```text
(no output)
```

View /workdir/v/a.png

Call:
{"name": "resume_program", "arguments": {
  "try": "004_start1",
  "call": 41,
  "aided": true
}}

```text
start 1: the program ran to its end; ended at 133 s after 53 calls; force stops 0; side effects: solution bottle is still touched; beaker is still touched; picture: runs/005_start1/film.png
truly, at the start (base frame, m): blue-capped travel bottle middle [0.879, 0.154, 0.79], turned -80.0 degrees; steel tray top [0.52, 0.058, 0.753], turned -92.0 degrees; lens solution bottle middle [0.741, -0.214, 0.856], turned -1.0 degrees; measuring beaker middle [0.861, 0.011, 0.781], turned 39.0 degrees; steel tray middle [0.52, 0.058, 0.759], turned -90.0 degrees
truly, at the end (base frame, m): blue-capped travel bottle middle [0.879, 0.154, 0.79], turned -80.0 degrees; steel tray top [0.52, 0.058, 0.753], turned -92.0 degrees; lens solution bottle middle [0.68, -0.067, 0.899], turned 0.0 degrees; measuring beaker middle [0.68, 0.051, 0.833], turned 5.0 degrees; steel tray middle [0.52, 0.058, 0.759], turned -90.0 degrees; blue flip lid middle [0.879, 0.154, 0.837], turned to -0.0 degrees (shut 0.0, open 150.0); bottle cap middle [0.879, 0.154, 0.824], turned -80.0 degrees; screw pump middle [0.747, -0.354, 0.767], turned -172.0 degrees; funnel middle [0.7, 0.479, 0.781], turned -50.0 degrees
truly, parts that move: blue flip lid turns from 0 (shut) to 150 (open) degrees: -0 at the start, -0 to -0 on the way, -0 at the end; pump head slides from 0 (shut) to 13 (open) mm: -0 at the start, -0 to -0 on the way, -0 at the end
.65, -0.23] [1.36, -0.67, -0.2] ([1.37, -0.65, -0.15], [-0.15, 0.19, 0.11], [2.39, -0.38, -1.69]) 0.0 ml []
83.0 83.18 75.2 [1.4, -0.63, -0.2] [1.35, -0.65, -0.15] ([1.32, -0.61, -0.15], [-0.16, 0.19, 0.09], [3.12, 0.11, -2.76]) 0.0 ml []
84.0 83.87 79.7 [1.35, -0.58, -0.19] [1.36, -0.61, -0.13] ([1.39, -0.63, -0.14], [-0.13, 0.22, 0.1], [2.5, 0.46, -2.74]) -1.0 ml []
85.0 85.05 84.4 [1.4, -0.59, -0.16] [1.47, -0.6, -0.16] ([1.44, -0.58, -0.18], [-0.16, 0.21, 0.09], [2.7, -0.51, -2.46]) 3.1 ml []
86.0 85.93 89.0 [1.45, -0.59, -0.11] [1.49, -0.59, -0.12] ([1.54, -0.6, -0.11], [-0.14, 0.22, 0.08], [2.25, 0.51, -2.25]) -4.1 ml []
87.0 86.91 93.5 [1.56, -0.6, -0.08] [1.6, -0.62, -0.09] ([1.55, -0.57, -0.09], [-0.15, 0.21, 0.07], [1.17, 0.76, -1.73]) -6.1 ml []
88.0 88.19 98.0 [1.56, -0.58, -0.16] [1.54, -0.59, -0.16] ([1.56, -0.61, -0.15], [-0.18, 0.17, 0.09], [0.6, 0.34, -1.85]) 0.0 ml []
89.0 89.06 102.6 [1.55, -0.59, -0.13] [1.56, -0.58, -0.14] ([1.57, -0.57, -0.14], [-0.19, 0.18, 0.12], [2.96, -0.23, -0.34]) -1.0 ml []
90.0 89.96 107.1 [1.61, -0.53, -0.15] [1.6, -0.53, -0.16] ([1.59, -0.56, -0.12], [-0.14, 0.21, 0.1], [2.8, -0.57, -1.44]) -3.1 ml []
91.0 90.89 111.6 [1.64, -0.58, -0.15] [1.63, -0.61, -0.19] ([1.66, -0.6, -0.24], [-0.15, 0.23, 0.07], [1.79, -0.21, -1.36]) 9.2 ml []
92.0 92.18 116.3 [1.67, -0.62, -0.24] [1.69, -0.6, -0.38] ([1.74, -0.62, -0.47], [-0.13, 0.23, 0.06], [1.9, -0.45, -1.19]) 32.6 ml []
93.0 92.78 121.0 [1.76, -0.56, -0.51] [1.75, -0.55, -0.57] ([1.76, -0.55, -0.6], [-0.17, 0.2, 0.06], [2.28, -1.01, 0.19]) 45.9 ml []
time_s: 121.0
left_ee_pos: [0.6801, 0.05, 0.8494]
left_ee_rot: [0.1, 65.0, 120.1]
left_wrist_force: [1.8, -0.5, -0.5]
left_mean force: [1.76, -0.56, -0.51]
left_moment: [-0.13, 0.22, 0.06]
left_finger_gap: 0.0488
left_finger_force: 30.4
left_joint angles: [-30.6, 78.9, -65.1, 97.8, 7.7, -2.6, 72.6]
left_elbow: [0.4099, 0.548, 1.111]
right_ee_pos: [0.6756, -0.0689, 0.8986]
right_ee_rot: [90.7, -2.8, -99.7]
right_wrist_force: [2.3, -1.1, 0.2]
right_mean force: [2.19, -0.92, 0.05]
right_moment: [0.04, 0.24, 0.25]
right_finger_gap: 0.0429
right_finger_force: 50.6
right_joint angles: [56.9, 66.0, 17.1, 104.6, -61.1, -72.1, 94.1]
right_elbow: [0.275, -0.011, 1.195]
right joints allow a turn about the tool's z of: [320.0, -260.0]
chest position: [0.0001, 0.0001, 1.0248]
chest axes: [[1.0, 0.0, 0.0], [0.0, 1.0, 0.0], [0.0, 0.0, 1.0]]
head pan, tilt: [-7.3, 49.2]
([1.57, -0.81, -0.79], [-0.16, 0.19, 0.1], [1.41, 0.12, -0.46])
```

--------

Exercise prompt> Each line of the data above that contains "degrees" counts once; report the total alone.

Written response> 3